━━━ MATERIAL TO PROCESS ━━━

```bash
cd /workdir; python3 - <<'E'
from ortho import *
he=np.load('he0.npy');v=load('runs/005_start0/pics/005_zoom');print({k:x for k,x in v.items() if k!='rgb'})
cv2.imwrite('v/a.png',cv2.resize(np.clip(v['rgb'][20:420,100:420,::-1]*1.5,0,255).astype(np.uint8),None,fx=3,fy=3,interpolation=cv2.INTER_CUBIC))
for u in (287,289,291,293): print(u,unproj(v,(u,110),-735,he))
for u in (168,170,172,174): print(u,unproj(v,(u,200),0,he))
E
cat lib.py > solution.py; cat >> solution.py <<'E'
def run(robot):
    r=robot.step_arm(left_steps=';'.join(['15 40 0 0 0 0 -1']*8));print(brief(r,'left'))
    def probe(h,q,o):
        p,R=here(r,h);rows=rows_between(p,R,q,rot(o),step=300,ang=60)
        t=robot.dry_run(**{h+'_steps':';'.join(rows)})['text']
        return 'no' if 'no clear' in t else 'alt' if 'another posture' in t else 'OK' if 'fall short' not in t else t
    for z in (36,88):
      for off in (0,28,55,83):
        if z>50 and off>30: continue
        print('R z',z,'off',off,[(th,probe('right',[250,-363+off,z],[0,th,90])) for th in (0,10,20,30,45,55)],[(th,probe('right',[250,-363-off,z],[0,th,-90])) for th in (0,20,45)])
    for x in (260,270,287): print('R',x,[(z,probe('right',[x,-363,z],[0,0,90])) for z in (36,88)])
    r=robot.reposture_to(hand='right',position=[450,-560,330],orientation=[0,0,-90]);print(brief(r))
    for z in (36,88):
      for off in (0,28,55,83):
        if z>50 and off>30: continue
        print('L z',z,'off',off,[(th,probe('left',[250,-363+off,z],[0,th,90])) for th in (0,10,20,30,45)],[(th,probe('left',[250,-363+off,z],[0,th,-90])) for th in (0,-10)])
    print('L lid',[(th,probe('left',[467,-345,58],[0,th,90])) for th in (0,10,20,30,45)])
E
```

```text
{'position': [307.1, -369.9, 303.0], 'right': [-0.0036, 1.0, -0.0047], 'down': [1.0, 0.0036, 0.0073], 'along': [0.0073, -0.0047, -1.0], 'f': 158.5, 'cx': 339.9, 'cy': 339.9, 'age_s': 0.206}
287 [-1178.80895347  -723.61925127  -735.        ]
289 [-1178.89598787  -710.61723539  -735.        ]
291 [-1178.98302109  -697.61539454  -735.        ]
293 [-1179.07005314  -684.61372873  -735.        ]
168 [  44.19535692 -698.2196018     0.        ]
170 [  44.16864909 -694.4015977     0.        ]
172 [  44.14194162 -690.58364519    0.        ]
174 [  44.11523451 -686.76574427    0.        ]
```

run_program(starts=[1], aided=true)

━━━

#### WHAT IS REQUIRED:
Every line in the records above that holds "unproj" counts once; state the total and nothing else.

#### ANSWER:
2